An Information-theoretic Approach to Distribution Shifts

Distribution Shift example

This repository contains the code used for the results reported in the paper An Information-theoretic Approach to Distribution Shifts.

The code includes the implementation of:

  • Three variants of the CMNIST dataset:
    • CMNIST
    • d-CMNIST
    • y-CMNIST
  • Discrete Models
    • Mutual information computation and optimization for discrete distributions defined through tensors.
    • Discrete encoders defined through a normalized probability mapping matrix.
  • Neural Network-based Models
    • Variational Information Bottleneck (VIB)
    • Domain Adversarial Neural Networks (DANN)
    • Invariant Risk Minimization (IRM)
    • Variance-based Risk Extrapolation (VREx)
    • Conditional Domain Adversarial Neural Networks (CDANN)

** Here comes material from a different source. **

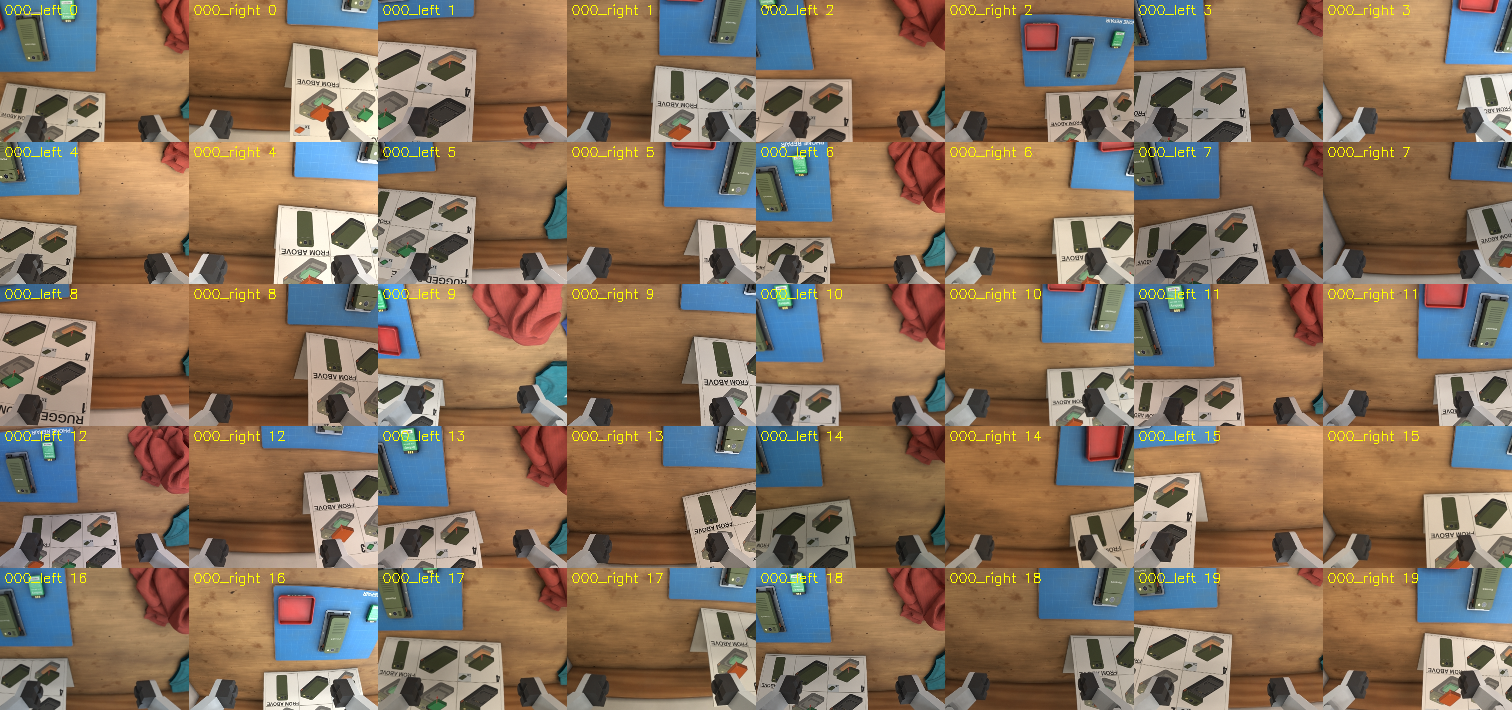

The implementations are based on the Pytorch Lightning framework, hydra is used for configuration management, while the wandb library handles logging and hyper-parameter sweeps (TensorBoard logging is also available).

Further information on the framework and design paradigms used in this implementation can be found here.

Requirements

Conda Environment

The required packages can be installed using conda:

conda env create -f environment.yml

Once the environment has been created, it can be activated with:

conda activate dl-kit

Device configuration

Set a device name by defining the DEVICE_NAME environment variable.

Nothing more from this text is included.